Protesting Indians refuse to leave BIA building despite court order


Protesting Indians refuse to leave BIA building despite court order

Militant American Indian leaders, refusing to obey a court order to vacate Bureau of Indian Affairs (BIA) headquarters, armed themselves with makeshift weapons Friday night and vowed not to leave without a fight.

Given an hour's grace period to comply with the order, the several hundred Indian protesters occupying the building near the White House instead used the time to clear the quarters of women and children and set up barricades.

One leader, Dennis Banks of the American Indian Movement, exhorted what he called his "swiftest and strongest braves" to "do anything you have to do" to evade being taken away.

The occupying force used broken-up furniture, electrical cable and any object at hand to barricade stairways and corridors in preparation to repulse the seige they expected. Many were armed with small missiles and sharp objects. At various times reporters spotted a gun or two. Federal authorities acting under Interior Department direction massed a strike force of U.S. marshals, metropolitan police, U.S. park police and officers of the Government Services Administration guard service.

Indian Commissioner Louis Bruce said he would stay in his office but added that he would not participate should any fighting take place between Indians and marshals.

"i've [sic] been trying to stop this," Bruce said. "I was concerned about housing for all the people and I was hoping the group might decide to leave peacefully and maybe this might have brought about more services (for the Indians here)."

Earlier in the evening intensive efforts to negotiate a way out of the incipient confrontation apparently broke down.
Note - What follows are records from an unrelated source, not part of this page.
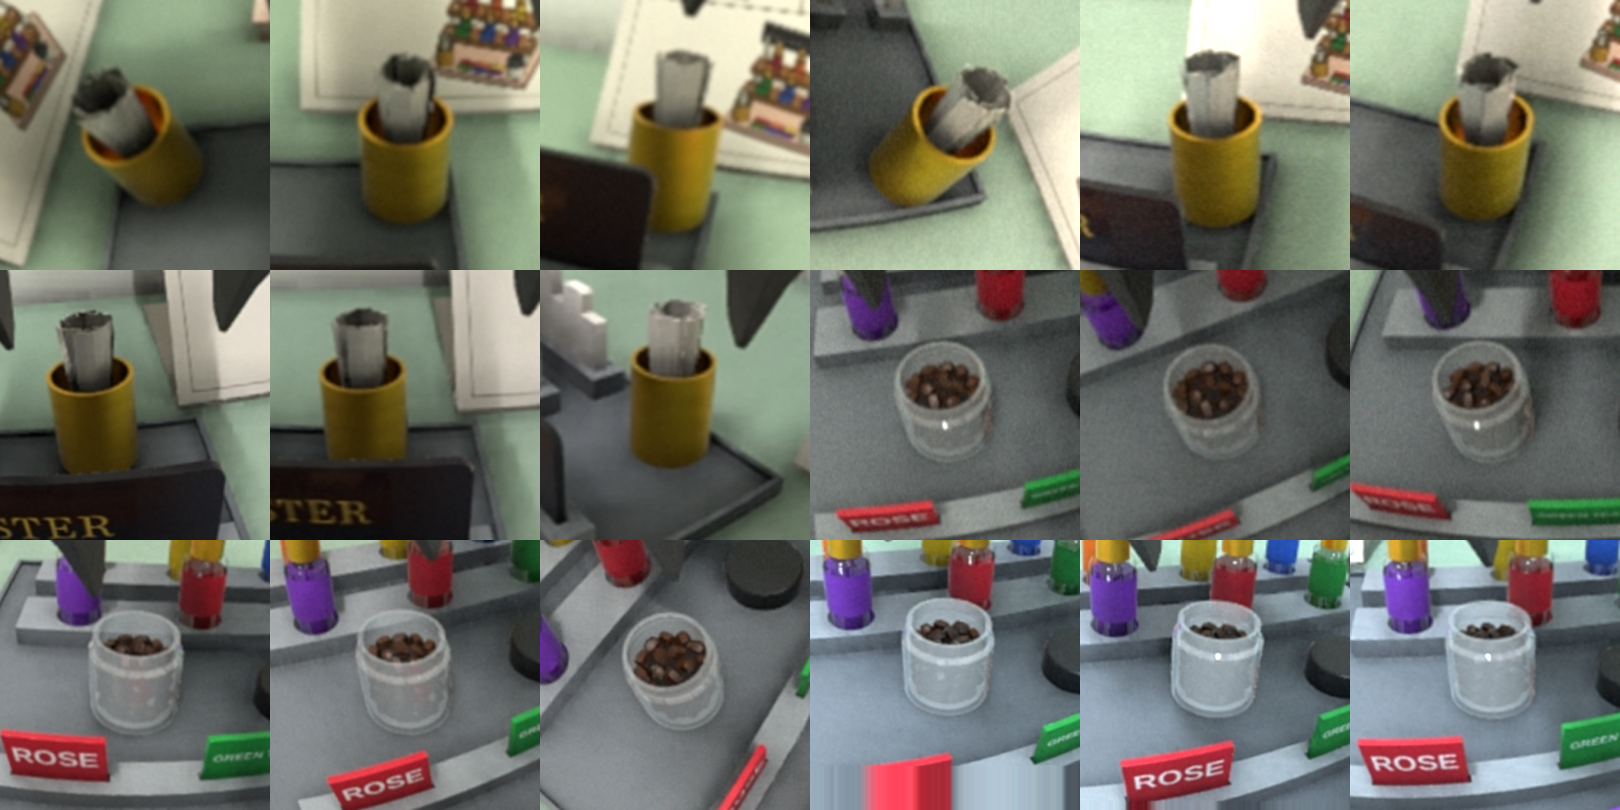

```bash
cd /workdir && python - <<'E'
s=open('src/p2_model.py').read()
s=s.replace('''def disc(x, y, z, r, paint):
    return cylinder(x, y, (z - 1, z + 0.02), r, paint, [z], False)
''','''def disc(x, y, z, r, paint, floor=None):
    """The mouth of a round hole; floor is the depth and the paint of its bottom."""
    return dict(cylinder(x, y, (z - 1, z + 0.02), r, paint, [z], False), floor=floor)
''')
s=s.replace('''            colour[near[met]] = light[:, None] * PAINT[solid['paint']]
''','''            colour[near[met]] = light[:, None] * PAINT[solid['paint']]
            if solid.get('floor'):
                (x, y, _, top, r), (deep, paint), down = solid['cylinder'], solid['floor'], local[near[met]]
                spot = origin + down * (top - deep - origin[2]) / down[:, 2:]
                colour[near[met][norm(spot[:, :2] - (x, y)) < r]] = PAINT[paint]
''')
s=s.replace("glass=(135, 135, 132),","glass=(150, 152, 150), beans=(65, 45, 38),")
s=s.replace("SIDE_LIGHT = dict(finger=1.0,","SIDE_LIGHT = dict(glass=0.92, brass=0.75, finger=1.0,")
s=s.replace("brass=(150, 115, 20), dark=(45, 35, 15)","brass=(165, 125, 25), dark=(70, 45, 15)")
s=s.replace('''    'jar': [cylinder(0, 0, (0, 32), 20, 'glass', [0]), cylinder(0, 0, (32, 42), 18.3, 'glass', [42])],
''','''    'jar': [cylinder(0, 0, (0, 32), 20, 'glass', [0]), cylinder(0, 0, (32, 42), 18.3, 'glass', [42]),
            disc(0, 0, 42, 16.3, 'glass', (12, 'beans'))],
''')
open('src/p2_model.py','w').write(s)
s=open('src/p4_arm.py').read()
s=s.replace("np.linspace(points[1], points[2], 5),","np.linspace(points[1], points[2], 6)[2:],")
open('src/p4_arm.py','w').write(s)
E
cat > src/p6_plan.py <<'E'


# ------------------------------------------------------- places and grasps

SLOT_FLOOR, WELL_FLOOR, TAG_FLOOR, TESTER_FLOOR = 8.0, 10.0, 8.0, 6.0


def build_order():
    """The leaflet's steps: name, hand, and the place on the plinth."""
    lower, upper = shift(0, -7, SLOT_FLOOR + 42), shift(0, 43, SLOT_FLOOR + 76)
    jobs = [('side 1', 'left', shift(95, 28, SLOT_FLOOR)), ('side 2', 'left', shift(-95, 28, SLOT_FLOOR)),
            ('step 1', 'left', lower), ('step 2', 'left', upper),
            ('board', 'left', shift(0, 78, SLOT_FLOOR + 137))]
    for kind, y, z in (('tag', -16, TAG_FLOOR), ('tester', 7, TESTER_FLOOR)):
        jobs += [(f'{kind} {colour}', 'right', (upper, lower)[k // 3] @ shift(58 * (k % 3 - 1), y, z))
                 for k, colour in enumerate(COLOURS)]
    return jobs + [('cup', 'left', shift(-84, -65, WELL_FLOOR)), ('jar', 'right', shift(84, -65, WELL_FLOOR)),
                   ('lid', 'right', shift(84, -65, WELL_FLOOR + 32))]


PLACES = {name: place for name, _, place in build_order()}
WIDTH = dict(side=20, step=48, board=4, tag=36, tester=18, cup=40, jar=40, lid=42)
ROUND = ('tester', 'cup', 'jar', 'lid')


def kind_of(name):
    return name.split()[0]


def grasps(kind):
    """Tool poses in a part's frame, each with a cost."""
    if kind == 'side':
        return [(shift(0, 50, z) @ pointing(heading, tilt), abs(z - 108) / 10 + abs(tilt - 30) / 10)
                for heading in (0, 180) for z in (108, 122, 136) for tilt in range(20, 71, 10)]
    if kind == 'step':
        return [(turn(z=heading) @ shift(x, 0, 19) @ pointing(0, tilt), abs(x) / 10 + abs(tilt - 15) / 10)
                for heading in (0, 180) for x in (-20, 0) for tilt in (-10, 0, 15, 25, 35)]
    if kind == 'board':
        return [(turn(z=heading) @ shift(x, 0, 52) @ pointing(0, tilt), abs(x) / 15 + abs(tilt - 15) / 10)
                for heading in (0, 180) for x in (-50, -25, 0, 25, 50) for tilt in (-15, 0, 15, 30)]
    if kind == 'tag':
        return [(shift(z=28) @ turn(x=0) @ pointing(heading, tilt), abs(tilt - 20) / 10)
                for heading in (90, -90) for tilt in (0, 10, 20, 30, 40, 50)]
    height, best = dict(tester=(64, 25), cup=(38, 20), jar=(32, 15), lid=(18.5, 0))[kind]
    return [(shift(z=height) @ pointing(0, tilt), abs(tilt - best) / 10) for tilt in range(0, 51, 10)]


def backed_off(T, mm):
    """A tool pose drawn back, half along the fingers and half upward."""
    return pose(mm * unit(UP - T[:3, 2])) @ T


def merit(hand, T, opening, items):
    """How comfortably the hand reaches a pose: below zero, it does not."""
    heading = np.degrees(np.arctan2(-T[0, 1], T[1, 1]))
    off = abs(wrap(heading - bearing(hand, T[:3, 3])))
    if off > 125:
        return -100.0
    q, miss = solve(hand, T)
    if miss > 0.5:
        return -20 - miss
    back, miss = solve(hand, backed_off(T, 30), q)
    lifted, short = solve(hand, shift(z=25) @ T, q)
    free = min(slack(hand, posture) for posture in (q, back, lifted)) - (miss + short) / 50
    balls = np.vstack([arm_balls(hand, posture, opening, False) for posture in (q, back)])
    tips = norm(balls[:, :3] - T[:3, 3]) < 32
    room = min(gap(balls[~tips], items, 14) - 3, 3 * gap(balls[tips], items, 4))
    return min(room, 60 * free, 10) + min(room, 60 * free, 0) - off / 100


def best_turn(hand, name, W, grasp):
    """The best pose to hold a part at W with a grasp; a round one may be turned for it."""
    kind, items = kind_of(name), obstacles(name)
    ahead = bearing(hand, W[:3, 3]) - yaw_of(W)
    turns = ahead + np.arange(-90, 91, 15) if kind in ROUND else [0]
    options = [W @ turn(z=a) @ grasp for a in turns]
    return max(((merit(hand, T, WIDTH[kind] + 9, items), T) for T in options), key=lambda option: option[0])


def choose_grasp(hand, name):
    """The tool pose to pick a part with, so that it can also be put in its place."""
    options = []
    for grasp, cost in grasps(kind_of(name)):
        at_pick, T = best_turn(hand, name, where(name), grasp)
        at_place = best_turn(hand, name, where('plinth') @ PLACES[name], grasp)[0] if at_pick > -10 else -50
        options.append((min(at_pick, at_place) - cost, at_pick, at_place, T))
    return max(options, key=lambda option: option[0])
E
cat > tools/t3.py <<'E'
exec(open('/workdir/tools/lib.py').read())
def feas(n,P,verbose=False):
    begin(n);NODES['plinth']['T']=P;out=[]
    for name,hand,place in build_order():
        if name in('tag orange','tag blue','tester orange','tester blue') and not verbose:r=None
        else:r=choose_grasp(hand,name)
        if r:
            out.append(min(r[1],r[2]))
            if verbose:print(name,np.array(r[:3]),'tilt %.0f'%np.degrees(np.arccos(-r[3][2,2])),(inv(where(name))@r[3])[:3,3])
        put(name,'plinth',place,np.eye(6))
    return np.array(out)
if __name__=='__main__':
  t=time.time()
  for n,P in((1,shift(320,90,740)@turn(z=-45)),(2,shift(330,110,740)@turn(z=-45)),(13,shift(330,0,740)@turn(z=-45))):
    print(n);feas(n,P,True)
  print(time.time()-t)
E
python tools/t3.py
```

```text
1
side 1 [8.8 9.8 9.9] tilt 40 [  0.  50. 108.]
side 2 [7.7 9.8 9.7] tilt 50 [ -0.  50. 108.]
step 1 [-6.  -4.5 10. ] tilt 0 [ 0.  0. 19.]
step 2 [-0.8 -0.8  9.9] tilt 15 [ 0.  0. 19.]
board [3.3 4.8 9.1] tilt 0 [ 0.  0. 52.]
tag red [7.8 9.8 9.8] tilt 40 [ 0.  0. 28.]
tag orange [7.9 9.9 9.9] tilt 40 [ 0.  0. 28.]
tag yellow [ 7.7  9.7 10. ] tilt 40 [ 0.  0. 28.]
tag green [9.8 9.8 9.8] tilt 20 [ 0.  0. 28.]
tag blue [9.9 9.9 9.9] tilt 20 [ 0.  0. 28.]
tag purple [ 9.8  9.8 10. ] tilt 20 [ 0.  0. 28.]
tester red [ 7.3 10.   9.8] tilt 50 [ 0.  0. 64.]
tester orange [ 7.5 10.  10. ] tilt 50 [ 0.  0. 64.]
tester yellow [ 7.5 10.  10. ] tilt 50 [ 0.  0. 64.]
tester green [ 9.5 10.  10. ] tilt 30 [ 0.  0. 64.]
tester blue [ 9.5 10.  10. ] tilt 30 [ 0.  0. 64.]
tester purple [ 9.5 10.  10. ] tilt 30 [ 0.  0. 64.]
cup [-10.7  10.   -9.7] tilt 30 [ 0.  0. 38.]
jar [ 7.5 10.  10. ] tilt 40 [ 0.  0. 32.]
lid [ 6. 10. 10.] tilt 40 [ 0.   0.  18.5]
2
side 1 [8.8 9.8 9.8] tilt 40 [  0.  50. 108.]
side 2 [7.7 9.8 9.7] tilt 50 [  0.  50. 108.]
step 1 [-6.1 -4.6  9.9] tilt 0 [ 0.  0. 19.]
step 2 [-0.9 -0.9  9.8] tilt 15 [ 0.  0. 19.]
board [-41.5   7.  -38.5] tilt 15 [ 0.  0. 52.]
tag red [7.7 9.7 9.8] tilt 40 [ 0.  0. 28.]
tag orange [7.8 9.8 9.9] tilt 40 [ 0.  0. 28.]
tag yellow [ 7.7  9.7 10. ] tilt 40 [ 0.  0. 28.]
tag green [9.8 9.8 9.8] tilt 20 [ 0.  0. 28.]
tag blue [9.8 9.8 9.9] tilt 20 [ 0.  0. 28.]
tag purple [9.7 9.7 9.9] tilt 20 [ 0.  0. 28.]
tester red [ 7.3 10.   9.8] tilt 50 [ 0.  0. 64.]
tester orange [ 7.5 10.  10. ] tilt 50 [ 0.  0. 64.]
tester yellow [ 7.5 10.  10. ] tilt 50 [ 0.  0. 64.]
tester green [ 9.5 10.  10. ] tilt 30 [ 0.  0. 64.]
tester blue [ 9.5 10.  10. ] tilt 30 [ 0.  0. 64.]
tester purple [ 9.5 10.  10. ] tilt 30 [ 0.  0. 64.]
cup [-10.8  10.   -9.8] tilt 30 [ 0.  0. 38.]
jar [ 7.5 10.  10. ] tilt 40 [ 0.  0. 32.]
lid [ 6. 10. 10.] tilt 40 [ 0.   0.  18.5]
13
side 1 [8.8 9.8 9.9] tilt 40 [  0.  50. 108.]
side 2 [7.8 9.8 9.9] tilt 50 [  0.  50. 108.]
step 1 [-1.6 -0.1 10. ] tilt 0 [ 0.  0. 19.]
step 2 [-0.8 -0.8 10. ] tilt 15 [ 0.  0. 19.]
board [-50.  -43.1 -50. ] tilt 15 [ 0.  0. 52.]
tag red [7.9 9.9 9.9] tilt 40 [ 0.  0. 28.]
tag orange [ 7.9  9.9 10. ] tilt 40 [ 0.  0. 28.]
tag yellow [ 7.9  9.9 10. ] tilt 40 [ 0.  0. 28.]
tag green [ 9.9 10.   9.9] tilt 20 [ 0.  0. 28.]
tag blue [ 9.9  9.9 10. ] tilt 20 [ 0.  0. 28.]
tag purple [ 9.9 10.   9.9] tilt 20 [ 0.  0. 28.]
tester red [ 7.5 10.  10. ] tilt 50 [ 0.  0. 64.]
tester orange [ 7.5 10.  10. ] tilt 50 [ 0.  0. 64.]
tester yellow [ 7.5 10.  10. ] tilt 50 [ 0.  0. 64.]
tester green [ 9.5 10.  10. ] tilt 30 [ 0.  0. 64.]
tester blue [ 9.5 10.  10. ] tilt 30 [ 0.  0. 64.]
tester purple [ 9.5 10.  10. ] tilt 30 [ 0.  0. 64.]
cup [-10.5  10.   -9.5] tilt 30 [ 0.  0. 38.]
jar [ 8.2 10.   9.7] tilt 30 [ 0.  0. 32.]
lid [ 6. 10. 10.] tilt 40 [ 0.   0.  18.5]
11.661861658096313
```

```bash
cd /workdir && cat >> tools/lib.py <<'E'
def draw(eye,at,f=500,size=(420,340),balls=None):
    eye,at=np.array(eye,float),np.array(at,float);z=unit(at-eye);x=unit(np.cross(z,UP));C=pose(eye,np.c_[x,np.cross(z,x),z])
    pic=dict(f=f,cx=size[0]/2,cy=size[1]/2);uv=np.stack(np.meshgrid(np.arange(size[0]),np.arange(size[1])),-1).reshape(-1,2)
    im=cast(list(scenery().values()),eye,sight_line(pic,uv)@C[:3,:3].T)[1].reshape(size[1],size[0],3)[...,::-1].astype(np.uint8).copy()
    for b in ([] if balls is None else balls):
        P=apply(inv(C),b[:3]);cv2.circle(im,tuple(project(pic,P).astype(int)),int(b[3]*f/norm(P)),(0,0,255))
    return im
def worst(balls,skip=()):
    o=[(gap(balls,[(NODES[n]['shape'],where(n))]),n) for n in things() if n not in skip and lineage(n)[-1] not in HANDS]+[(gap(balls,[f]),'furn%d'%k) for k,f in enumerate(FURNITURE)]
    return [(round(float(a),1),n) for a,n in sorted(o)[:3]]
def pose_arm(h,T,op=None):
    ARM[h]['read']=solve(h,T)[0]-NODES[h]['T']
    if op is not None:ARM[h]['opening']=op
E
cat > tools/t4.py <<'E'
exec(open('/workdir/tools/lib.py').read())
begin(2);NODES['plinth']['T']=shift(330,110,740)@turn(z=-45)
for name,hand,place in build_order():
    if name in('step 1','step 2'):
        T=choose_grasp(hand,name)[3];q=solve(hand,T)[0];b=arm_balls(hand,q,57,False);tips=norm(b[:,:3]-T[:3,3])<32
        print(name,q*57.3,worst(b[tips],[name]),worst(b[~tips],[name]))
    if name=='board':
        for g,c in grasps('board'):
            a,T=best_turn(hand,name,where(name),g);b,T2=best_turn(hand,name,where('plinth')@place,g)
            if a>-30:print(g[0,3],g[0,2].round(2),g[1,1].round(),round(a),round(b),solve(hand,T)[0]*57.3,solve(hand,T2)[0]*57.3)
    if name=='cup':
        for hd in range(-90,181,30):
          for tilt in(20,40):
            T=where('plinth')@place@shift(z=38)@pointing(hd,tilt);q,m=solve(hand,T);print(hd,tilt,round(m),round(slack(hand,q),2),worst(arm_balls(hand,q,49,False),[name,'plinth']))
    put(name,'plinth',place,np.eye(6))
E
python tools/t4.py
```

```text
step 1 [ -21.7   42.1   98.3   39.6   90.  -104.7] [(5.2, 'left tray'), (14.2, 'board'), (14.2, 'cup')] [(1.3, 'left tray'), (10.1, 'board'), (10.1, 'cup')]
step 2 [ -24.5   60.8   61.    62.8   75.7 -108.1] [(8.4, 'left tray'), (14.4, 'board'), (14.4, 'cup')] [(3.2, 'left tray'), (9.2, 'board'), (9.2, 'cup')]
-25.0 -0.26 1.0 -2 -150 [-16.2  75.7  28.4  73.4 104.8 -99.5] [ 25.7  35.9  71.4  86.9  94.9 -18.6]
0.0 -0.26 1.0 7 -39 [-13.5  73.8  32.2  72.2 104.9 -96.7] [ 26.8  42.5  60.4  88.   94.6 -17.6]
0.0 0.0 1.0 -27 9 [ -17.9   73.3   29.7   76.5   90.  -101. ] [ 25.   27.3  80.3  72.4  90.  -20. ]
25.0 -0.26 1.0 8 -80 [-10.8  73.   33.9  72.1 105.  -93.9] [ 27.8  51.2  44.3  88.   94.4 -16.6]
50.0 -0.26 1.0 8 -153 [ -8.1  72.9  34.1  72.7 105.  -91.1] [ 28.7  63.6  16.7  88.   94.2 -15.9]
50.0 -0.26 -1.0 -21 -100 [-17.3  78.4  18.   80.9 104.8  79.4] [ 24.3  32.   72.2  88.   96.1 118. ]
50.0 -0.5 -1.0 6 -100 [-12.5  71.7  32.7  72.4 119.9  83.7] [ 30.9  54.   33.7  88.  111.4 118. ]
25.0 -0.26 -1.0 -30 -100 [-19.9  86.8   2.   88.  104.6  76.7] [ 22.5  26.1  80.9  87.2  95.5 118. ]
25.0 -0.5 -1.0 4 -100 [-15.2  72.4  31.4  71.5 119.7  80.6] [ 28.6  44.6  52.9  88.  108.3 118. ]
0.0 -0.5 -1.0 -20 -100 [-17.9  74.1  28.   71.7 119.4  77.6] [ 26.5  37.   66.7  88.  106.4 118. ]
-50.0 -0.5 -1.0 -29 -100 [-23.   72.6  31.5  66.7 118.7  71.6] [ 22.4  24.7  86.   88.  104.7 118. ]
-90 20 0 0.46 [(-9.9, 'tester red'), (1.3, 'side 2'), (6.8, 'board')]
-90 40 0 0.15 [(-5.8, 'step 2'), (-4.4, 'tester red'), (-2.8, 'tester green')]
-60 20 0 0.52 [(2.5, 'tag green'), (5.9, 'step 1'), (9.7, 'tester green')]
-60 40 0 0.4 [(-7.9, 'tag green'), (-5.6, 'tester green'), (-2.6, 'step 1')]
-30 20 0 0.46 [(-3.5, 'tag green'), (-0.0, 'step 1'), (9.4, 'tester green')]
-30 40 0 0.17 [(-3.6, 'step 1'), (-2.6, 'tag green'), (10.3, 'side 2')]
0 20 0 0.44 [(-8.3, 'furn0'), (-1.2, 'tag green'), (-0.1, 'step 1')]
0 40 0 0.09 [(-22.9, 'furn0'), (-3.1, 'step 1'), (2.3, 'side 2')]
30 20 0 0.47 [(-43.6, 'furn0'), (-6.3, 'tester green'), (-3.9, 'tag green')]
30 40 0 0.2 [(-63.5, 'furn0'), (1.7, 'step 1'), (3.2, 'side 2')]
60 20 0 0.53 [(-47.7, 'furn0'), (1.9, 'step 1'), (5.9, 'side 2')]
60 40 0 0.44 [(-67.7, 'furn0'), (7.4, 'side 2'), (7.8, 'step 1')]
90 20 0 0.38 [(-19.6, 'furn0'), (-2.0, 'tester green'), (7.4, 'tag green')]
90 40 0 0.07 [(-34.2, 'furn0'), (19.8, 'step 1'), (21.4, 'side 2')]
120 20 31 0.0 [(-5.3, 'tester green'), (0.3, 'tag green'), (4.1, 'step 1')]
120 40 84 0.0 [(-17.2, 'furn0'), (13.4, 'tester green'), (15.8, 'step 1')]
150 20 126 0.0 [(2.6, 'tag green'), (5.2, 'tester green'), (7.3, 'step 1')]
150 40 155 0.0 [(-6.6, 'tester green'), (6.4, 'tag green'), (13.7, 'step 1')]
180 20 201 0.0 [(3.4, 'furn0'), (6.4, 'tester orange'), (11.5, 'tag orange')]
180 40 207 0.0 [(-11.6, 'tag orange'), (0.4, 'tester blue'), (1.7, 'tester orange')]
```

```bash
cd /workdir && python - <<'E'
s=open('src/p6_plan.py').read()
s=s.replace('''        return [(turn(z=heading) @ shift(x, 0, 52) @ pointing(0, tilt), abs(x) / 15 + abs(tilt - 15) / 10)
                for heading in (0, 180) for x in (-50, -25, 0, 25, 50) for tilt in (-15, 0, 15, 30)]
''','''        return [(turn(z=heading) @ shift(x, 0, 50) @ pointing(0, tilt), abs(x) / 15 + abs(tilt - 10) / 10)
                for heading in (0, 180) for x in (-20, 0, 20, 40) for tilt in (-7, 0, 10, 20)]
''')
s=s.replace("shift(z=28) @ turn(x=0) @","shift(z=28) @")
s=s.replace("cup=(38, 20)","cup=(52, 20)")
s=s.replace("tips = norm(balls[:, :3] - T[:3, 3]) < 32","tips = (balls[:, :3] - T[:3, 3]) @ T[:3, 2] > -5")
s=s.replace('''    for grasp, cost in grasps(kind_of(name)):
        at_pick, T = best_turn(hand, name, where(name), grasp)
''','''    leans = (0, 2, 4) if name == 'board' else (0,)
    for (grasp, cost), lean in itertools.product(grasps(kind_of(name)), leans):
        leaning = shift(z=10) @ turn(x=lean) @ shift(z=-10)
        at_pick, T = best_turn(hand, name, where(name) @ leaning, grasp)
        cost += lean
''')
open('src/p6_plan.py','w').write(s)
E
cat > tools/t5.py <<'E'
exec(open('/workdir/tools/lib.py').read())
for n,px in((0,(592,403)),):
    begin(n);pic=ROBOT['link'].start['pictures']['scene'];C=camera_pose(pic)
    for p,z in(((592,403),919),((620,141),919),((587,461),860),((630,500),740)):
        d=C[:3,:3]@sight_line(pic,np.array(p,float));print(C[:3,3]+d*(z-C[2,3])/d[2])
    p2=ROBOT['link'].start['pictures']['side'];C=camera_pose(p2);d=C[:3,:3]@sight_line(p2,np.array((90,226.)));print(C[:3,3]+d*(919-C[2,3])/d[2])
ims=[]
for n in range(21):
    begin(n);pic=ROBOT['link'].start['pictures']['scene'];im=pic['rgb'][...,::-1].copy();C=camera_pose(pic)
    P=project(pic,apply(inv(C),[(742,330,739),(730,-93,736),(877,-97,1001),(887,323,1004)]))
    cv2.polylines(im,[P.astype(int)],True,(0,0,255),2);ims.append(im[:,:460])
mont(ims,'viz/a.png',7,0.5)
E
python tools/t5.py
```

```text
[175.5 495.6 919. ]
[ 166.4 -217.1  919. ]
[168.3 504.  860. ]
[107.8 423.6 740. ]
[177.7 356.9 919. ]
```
They included a conference at the White House with administration officials by lawyer Terrence Sidley, the attorney for the Native American Legal Defense and Educational Fund.

The immediate issue was whether the Indian group would leave the BIA building, which they had occupied for more than 24 hours, and accept alternate quarters the federal government said it would provide. While leaders at first agreed to go, they apparently became suspicious of the government's intentions and changed their minds.

The protest grew militant Thursday when the group, seeking to dramatize their demands for an overhaul of federal programs affecting their people, took over the five-story building and evicted its government worker occupants.

The Indians gathered In Washington for the Trail of Broken Treaties Caravan to dramatize what they called their fight for survival in white America.

One BIA official estimated there were about 400 protesters in the BIA building and outside on the lawn at noon yesterday. Officials said the demonstrators had caused about $250,000 damage to the building.